A ruptura que vem se processando entre os Estados Unidos e Europa é mais um reflexo significativo da decomposição da ordem mundial. A guerra comercial que se generalizou com a imposição de tarifas até mesmo com os mais fieis aliados da potência norte-americana ampliou os ecos dos tumultos da situação mundial.
Há que se considerar ainda as múltiplas crises políticas que eclodem quase que simultaneamente em vários países. No momento, se destacam as manifestações populares contra o governo de Erdogan na Turquia. O crescimento da instabilidade política perpassa não só os Estados Unidos como a Europa, América Latina e África.
Nas hostes da burguesia, fala-se sobre uma suposta nova ordem mundial que estaria a caminho. Dar curso a esse processo, é imperativo para a cooperação e a paz entre as nações. Entre os protagonistas desse pressuposto, se encontra a China, que se acha premida pela guerra comercial e escalada militar das potências. O fato é que a velha ordem de Yalta e Potsdam se desmorona e não se desponta nenhuma ordem que possa substituí-la pela via do ajuste das relações capitalistas de produção e interdependência entre os interesses dos monopólios. A superposição das tendências bélicas sobre as relações econômicas e diplomáticas vem tomando forma em ritmo acelerado.
Uma nova ordem nascerá da luta de classes do proletariado contra a burguesia e, portanto, do desencadeamento da revolução social. Caso contrário, a barbárie avançará. Objetivamente, é o que expõe os tumultos da situação mundial. O problema é de ordem histórica. A classe operária sofreu profundas derrotas, sendo a mais importante a liquidação da URSS. Com o seu desmoronamento, o regime estalinista destruiu o sistema soviético, a economia estatizada e planificada, bem como o monopólio do comércio exterior.
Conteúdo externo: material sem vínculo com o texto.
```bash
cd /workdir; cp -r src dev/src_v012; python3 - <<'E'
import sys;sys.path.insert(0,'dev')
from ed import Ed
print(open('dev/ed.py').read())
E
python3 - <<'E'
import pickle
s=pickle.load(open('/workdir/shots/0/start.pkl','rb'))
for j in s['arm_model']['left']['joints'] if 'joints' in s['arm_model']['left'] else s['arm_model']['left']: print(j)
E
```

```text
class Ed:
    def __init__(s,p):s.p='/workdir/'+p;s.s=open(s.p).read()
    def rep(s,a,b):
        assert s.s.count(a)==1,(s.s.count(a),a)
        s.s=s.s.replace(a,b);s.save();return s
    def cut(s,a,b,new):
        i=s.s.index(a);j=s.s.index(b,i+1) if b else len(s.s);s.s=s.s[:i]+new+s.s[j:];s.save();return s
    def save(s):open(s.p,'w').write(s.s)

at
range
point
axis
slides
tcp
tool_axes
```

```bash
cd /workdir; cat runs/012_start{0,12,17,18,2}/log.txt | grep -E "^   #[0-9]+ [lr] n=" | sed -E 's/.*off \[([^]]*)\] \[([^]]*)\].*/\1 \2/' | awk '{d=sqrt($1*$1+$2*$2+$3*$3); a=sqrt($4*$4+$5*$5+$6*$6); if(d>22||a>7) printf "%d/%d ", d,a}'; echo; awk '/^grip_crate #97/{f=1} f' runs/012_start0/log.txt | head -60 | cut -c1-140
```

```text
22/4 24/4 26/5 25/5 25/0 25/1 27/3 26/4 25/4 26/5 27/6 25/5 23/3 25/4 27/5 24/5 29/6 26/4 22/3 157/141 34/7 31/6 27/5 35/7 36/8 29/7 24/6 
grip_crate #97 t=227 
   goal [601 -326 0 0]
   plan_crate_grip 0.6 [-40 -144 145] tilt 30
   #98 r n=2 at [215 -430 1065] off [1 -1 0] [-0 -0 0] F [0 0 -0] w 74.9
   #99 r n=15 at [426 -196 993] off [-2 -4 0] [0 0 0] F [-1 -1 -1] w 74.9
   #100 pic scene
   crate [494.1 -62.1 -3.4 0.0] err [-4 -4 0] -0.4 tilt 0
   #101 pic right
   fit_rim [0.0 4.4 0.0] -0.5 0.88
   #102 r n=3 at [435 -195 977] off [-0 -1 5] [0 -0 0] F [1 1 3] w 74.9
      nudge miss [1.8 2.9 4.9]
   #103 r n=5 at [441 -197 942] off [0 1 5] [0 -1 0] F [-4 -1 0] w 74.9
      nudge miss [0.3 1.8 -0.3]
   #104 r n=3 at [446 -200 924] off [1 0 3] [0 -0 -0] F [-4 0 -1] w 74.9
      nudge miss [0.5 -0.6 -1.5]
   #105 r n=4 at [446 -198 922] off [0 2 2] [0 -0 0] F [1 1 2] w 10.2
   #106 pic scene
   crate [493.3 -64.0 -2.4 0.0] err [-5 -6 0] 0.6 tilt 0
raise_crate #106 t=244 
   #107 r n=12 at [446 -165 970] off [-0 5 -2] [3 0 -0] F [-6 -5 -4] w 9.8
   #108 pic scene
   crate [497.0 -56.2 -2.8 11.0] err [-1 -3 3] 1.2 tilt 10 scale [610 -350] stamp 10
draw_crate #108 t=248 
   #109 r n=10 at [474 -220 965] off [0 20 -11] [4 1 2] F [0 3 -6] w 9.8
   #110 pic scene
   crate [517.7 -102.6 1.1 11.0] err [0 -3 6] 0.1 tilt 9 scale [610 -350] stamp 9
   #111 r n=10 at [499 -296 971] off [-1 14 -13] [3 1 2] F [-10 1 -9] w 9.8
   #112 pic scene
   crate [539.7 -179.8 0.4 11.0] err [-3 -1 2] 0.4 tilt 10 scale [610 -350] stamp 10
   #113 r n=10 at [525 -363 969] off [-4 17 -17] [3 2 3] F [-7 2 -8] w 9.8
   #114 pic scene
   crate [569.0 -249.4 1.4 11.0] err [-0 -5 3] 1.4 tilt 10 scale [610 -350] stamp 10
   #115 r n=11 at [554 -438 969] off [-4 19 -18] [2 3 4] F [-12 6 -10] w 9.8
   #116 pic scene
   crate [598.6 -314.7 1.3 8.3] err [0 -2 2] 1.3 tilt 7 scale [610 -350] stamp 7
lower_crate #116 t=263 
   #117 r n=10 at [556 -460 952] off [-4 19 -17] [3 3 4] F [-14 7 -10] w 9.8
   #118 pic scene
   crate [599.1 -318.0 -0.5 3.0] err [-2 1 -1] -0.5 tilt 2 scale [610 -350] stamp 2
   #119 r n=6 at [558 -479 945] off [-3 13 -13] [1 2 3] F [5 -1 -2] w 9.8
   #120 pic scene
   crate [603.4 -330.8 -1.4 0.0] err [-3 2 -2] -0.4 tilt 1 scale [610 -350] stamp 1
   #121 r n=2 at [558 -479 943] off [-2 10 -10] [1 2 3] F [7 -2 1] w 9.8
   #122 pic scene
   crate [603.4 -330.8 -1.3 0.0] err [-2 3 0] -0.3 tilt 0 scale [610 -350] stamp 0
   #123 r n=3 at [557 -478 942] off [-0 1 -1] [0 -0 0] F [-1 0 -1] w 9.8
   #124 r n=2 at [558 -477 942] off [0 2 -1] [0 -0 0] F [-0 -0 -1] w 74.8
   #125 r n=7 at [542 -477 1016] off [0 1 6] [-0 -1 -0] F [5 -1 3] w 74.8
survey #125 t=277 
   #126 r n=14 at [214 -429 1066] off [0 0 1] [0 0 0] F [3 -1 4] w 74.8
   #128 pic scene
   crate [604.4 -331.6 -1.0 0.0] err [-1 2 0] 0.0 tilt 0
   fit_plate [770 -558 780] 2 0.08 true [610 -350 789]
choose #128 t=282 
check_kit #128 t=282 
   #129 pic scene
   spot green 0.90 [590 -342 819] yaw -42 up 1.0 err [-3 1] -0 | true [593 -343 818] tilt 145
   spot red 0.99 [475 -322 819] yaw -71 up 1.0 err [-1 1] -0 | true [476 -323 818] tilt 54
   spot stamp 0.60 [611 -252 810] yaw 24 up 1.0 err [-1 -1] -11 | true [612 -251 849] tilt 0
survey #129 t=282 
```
A liquidação da Terceira Internacional pela burocracia estalinista em 1943 favoreceu terminantemente o imperialismo. Fez parte dessas ações contrarrevolucionárias o assassinato de militantes da Oposição de Esquerda e a perseguição policial ao movimento de constituição da IV Internacional.
É preciso recorrer a esse balanço histórico da liquidação da URSS para compreender o atual momento de derrocada da velha ordem e erguer o programa revolucionário que permitirá ao proletariado encarnar a nova ordem de transição do capitalismo ao socialismo. A tarefa de reconstruir o Partido Mundial da Revolução Socialista está determinada pelo trabalho da vanguarda marxista-leninista-trotskista de lutar com o programa da revolução social e desenvolver no seio do proletariado o partido revolucionário.
O Comitê de Enlace pela Reconstrução da IV Internacional (CERQUI), ainda embrionário, vem se esforçando por responder à decomposição do capitalismo, que adentrou na fase de superposição das tendências bélicas às relações econômicas e diplomáticas estabelecidas após a Segunda Guerra Mundial.